I thought that's exactly how I felt about Divergent but now I can't remember if I read book two and then gave up; or if maybe that was the Delirium series by Lauren Oliver because I read those two around the same time and I can barely remember which is which.

Since we're on YA, I've actually been on a YA kick:

Simon vs the Homo Sapiens Agenda by Becky Albertalli - This was the book that the movie Love, Simon was based on. It was very cute. I liked the book better than the movie but what else is new? Simon comes off as really self-centered some times; but not in a bad way, just in a very 16 year old kid kind of way. Apparently, there's another book featuring the same characters, which is tempting, except it's focused on Leah, who is easily my least favorite character in this book. It fits the "Book with an LGBTQ+ main character" prompt for the Popsugar challenge but I already had one for that so I may have to shuffle things around :lol:

American Panda by Gloria Chao - This, on the other hand, was pretty meh. The writing and storytelling seemed pretty disjointed. The characters seem like cartoons, but I'm not Taiwanese so...what do I know? At least it was fast and it fulfilled the "Book with an animal in the title" prompt.

Now I'm reading I'll Give You the Sun By Jandy Nelson. I'm not sure how I feel about it yet. I absolutely loved her last book, The Sky is Everywhere, and I think the very colorful, magical realism style of writing worked well there; I'm not sure if it's too much here. I'll have to keep reading and see. I'm only in chapter 2.

On another note, I really wish the New York Public library had the same app for all their e-books. Or at least, that you got the option to pick. I much prefer using the Kindle downloads vs the Cloud Library which seems really laggy. Has anyone had similar issues?
 

LeafOnTheWind

Well-Known Member
Messages
17,528
I'm reading The Last Librarian by Brandt Legg. There is finally world peace after a horrific plague and everything is digital. The libraries are being closed down. The last one just got notification that the end is near and the books will be burned.
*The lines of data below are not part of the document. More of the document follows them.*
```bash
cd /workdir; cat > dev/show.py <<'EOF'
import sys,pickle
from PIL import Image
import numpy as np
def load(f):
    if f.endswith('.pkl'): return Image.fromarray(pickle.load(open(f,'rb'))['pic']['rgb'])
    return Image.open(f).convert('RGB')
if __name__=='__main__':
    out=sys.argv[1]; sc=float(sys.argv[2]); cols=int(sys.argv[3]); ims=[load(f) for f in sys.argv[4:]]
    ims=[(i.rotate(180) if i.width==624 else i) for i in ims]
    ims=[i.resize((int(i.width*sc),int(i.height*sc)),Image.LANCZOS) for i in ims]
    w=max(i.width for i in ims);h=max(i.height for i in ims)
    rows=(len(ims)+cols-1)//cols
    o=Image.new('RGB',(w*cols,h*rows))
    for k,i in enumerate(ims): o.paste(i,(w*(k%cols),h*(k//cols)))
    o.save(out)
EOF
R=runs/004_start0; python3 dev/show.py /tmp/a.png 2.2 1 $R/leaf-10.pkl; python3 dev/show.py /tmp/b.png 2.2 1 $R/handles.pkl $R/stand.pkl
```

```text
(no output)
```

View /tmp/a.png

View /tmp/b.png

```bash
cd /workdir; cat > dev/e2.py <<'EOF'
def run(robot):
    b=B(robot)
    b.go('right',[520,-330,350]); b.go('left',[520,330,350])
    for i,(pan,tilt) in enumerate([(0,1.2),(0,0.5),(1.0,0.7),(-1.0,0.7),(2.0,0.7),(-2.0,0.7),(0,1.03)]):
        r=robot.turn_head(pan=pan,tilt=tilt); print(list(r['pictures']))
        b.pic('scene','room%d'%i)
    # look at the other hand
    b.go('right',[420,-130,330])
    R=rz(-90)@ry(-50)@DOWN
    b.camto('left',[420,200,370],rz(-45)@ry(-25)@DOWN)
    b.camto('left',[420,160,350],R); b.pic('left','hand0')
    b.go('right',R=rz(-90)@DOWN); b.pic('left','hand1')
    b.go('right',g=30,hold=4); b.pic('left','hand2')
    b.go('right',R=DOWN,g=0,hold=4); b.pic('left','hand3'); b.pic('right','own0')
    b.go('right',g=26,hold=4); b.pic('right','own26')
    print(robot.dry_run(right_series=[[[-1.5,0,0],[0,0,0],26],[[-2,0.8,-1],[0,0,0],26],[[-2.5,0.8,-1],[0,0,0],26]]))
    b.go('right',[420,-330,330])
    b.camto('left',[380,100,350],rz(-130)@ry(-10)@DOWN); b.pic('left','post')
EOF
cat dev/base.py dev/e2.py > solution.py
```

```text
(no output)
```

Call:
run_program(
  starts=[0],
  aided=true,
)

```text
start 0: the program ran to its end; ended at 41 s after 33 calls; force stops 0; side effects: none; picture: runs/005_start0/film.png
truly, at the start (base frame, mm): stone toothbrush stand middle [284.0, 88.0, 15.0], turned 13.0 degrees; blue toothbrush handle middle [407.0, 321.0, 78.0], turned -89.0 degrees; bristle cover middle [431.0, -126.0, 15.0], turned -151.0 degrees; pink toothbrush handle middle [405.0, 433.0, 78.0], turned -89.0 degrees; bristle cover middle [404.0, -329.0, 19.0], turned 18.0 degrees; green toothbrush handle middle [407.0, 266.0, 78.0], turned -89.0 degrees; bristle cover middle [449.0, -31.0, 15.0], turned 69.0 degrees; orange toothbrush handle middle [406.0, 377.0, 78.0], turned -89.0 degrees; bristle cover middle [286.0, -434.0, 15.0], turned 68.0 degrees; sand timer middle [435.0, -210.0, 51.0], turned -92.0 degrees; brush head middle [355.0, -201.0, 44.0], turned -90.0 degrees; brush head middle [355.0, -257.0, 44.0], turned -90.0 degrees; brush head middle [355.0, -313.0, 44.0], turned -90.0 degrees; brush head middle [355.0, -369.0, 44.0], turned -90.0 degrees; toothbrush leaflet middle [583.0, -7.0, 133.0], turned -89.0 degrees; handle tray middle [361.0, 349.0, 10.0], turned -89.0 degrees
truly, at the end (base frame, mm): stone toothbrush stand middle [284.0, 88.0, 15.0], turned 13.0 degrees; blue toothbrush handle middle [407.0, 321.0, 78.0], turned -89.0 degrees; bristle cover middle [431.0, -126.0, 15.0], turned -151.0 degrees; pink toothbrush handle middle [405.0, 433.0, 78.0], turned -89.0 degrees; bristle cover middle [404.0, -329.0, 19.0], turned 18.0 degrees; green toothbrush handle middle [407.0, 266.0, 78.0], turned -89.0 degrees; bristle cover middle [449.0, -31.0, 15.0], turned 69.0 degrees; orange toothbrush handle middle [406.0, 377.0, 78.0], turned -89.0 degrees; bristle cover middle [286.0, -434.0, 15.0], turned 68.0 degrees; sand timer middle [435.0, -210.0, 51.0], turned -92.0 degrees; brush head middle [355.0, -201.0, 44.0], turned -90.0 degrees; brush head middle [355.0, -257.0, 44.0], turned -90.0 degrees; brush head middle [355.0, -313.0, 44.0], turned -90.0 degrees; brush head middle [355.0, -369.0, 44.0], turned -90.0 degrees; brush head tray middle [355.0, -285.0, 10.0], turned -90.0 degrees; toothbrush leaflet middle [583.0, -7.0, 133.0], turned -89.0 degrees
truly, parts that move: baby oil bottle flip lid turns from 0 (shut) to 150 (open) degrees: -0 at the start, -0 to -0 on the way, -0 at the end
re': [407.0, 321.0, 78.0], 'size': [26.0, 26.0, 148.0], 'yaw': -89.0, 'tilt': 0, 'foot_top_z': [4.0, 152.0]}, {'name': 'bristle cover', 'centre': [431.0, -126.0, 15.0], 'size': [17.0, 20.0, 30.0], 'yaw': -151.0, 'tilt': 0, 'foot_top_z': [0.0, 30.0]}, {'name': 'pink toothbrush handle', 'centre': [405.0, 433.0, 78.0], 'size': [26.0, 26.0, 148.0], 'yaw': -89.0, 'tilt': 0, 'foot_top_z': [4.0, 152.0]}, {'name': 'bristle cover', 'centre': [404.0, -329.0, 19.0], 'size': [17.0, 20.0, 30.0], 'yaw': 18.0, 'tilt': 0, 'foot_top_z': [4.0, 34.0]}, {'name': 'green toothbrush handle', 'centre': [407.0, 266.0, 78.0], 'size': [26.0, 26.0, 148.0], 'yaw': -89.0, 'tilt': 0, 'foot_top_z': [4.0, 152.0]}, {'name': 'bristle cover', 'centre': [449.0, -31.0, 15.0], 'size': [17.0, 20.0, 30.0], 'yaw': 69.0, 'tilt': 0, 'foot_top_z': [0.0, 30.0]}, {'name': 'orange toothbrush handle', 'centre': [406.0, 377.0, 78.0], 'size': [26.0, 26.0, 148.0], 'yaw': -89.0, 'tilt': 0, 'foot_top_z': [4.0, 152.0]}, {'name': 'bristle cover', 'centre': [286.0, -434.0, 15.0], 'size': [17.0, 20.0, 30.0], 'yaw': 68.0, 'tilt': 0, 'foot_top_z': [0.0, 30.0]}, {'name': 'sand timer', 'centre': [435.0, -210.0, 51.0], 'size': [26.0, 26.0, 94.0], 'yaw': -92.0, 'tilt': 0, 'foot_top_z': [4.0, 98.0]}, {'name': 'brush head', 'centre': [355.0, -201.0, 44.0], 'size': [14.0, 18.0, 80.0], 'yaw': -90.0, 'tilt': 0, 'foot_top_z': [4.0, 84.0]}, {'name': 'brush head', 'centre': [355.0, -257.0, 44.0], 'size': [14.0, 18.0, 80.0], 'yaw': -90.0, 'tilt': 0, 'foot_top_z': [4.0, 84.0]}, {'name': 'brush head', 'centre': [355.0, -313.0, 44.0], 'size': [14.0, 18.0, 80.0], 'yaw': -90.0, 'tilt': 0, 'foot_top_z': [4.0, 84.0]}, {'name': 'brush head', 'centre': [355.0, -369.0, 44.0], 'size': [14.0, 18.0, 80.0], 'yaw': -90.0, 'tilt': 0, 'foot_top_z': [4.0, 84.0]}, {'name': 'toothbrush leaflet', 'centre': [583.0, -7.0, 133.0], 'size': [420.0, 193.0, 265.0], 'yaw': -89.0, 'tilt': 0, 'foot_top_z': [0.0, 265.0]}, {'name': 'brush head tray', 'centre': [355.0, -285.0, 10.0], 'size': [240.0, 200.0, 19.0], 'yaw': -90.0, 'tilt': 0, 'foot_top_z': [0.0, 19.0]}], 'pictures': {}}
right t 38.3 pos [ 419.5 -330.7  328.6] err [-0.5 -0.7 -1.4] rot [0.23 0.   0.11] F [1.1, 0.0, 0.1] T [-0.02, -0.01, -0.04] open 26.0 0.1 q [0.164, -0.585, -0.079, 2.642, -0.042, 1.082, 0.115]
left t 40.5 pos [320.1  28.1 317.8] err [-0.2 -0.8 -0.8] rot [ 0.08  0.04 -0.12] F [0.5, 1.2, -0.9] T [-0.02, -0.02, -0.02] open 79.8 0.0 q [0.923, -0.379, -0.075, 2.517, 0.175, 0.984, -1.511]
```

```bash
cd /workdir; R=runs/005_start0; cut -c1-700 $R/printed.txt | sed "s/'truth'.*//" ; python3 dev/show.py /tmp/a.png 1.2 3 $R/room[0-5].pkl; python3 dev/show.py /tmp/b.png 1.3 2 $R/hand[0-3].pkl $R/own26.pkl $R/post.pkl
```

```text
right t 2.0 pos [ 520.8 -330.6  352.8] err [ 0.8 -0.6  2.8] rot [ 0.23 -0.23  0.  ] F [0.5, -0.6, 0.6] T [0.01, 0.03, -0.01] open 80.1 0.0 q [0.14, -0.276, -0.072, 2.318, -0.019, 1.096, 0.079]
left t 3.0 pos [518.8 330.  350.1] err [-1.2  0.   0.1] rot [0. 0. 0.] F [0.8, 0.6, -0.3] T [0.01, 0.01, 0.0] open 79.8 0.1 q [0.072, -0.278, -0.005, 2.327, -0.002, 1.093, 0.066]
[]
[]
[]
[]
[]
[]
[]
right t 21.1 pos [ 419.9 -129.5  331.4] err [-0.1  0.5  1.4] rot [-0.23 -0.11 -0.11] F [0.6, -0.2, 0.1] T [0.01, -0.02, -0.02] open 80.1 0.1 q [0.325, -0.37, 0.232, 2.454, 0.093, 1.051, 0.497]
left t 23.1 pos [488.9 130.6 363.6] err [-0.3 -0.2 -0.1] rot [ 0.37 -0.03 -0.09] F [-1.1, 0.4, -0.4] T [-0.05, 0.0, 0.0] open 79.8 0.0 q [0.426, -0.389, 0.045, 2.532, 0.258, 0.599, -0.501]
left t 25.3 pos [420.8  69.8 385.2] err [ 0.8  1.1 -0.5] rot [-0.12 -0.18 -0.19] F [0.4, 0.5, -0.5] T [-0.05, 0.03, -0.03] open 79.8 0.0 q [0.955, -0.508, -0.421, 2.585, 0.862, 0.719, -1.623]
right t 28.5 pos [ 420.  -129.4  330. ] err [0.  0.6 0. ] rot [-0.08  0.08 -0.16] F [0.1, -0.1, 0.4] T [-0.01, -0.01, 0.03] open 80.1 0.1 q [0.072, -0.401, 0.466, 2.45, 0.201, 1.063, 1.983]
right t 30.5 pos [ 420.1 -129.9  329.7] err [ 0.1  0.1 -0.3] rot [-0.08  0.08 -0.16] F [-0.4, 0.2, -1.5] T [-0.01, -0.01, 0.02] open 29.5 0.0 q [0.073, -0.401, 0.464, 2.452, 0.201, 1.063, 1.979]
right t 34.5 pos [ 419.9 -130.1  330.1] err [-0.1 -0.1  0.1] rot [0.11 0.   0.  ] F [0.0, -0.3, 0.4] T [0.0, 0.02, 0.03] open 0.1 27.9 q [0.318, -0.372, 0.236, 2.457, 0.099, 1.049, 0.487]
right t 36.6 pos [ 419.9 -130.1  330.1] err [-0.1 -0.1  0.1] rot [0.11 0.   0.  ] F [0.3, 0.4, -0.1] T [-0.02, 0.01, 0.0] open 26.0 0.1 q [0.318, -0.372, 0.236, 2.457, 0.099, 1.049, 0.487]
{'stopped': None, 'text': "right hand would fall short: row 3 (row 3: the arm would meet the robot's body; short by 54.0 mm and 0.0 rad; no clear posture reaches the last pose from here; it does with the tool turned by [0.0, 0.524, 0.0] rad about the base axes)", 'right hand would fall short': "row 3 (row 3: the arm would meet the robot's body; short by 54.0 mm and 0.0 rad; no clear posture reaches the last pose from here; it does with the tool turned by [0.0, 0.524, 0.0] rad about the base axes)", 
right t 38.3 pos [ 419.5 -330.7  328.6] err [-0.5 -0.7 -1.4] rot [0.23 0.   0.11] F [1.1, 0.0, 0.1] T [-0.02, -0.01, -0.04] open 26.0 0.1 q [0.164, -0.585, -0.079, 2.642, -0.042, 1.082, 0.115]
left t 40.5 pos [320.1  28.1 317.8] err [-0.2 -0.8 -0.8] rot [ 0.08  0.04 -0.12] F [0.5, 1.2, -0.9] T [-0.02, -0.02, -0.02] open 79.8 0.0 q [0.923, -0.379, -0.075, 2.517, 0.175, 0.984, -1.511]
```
One if the patrons tells the librarian that the digital books are being changed and they have to preserve the originals to prove it and prevent the loss of knowledge before the library is closed.

He listed The Hunger Games as an example. The digital version is now a cookbook. Mockingjay is a bird watching guide. :lol:


I'm not too far in yet but interested enough to keep reading. I have to laugh because I'm reading a book about saving books on my Kindle reader. :encore:
 

Erin

Banned Member
Messages
10,472
Simon vs the Homo Sapiens Agenda by Becky Albertalli - This was the book that the movie Love, Simon was based on. It was very cute. I liked the book better than the movie but what else is new? Simon comes off as really self-centered some times; but not in a bad way, just in a very 16 year old kid kind of way. Apparently, there's another book featuring the same characters, which is tempting, except it's focused on Leah, who is easily my least favorite character in this book. It fits the "Book with an LGBTQ+ main character" prompt for the Popsugar challenge but I already had one for that so I may have to shuffle things around :lol:

I read this a few weeks ago and I think I forgot to mention it here. I haven’t seen the movie but thought the book was well done. I recall there being some criticism in the movie thread about not being able to understand why it would be hard for him to come out to his friends and family, given the type of people they are, but I think it’s incredibly obvious in the book and would be surprised if it wasn’t in the movie too.

I agree that Leah was not my favorite character, but I have her book on hold at the library and will give it a shot so I can let you know if it is any good.
 

antmanb

Well-Known Member
Messages
12,639
My long wait in Munich airport and general travel meant I needed entertaining to turned to Jack Reacher for help. I've been reading the Reacher books in order for ages using them as holiday reads so i'm finally up to The Affair (book 15 or 16 I can't remember).

It did entertain me no end, however, I was pretty sure that in all the previous books the sex scenes are all left hanging at the start and cut to the rumpled bed scene in the next chapter, but this one had a very awkward and embarrassing attempt at describing the whole thing. Dear Lee Child - never EVER include descriptions like that ever again it was cringeworthy.
 

Winnipeg

Well-Known Member
Messages
5,180
HAs anyone read Comey's new book?

The joint effort by Clinton and Patterson?

Either any good?
 

Susan1

Well-Known Member
Messages
12,006
I'm only at 195 out of 306.

At least I just picked up my Women's Murder Club - #17 - that has been reserved for awhile. I even passed it up when it was on the 7 day shelf. It's easier to wait till I don't have to worry about reading it right away. (Even though I will!)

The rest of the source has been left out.